DC induction heating of aluminum billets using superconducting magnets

To analyse the heating process of an aluminum billet rotating in a static magnetic field produced by superconducting coils.

The idea is to force the billet to rotate in a static magnetic field produced by a DC superconducting magnet. Since, a static superconducting magnet has no losses, the efficiency of the system is the efficiency of the motor used. In order to evaluate the temperature distribution arising from the field profile produced by a given coil configuration, a numerical model, based on an equivalent electric network with temperature‐dependent parameters, is used.

The main heating parameters, i.e. heating time, total power injected and temperature difference, are evaluated for different values of angular velocity and magnetic field. The field profile suitable to meet the specifics of an industrial heating process in terms of temperature homogeneity and heating time is determined. Starting form this profile the layout of the magnet is arrived at and some considerations on the operating condition of the superconducting windings are reported.
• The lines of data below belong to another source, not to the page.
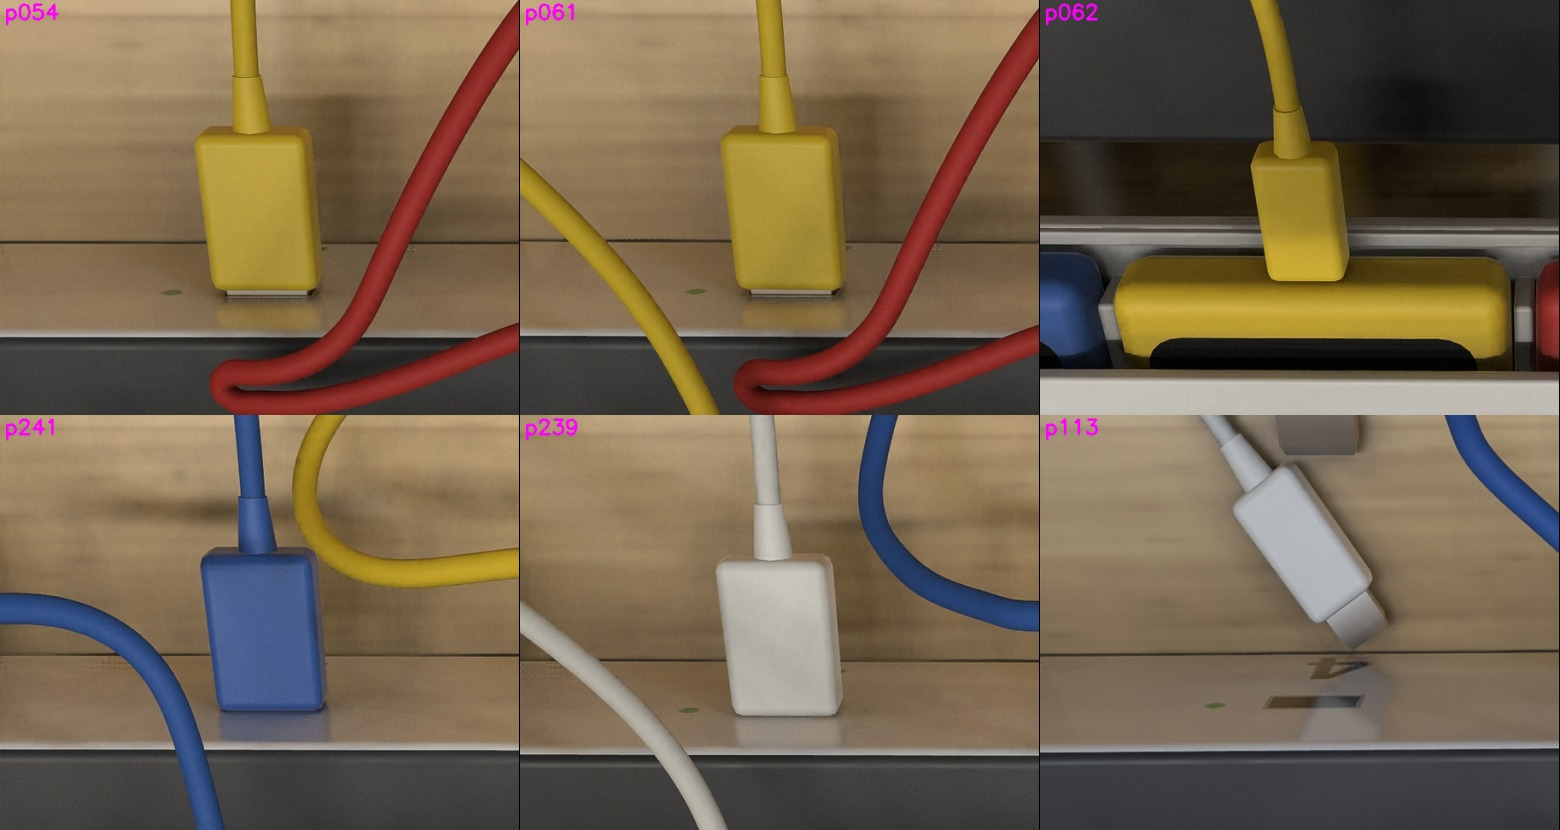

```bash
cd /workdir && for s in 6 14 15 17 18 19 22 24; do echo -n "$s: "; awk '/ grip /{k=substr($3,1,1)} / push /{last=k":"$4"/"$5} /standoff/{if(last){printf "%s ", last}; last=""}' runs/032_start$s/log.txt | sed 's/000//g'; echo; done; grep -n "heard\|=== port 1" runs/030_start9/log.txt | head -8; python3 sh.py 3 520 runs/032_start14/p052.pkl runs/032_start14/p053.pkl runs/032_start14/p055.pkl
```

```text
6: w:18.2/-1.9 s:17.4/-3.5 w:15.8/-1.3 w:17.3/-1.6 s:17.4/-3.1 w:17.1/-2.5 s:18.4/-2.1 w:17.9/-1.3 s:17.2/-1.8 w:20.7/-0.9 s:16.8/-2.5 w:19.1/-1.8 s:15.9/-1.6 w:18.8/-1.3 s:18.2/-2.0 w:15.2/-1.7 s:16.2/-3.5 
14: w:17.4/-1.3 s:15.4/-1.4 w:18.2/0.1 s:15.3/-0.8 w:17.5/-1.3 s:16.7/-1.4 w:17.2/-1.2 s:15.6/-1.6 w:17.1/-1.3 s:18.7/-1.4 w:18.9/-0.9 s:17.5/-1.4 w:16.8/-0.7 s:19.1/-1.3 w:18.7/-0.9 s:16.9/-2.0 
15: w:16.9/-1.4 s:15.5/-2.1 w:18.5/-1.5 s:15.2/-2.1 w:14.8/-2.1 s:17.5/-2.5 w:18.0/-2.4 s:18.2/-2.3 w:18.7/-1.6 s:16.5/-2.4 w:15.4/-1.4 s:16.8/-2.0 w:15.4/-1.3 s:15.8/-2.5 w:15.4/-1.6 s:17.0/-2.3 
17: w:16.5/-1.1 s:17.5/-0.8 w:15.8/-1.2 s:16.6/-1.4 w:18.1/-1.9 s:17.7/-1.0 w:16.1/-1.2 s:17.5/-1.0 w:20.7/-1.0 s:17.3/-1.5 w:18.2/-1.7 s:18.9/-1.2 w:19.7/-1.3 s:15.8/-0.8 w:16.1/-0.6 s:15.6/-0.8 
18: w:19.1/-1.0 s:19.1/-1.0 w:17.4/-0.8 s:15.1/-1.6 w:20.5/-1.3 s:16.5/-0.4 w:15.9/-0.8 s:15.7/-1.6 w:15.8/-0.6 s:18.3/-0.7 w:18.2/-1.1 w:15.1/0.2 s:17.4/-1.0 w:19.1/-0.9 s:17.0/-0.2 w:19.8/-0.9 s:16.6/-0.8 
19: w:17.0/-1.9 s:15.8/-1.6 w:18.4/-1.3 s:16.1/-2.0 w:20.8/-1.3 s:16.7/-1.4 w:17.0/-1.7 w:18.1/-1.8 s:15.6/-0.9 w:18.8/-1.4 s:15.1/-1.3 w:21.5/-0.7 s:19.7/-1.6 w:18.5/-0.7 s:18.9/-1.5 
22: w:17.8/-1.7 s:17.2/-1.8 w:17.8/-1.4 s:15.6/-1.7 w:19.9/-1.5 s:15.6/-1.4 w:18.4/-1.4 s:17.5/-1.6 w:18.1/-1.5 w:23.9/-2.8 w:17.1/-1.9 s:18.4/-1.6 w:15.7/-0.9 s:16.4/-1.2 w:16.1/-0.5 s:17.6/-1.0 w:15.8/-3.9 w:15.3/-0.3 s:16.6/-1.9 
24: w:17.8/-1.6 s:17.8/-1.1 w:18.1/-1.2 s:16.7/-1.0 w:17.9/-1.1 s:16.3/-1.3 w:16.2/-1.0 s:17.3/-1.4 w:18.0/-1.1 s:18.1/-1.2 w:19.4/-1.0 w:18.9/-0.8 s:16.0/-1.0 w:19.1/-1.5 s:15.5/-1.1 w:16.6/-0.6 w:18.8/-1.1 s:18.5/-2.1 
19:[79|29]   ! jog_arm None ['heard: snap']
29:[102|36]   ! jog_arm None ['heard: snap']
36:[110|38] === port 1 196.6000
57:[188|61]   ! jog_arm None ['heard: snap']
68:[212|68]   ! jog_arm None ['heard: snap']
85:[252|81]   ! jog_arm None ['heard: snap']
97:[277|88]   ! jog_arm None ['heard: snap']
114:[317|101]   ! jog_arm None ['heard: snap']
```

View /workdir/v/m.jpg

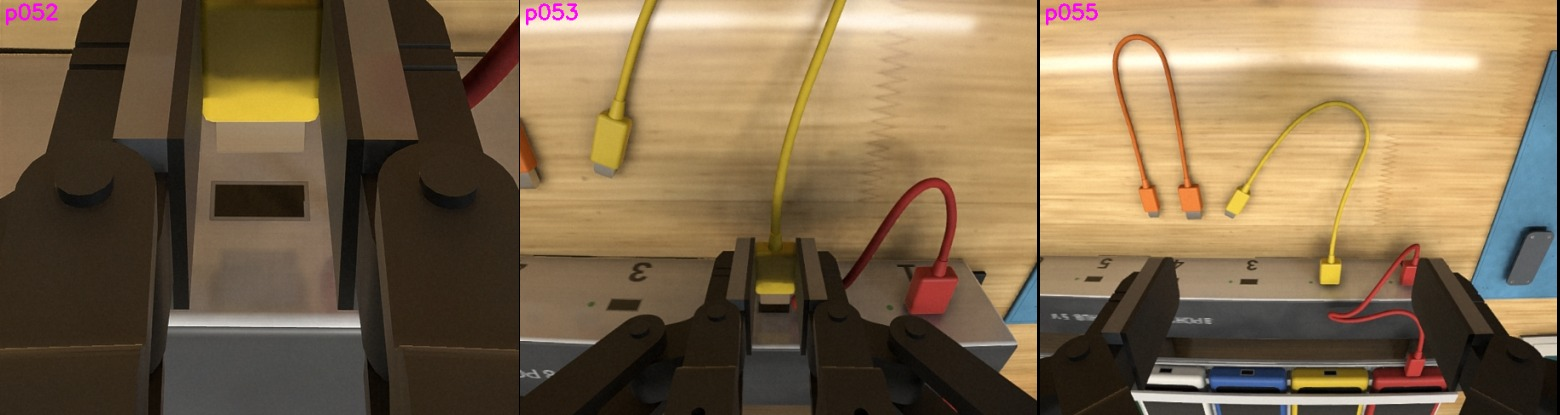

The mechanical stress in the billet due to weight, centrifugal effects, applied torque and resonance is examined by taking into account the weakening of the material properties with the increase of temperature and the practical limits of the heating process are evaluated.

DC induction heating of aluminum billet using superconducting magnets can be done fulfilling the specifics of the industrial processes.

A high‐efficiency induction heater for aluminum billets using superconducting coils in a novel scheme is investigated.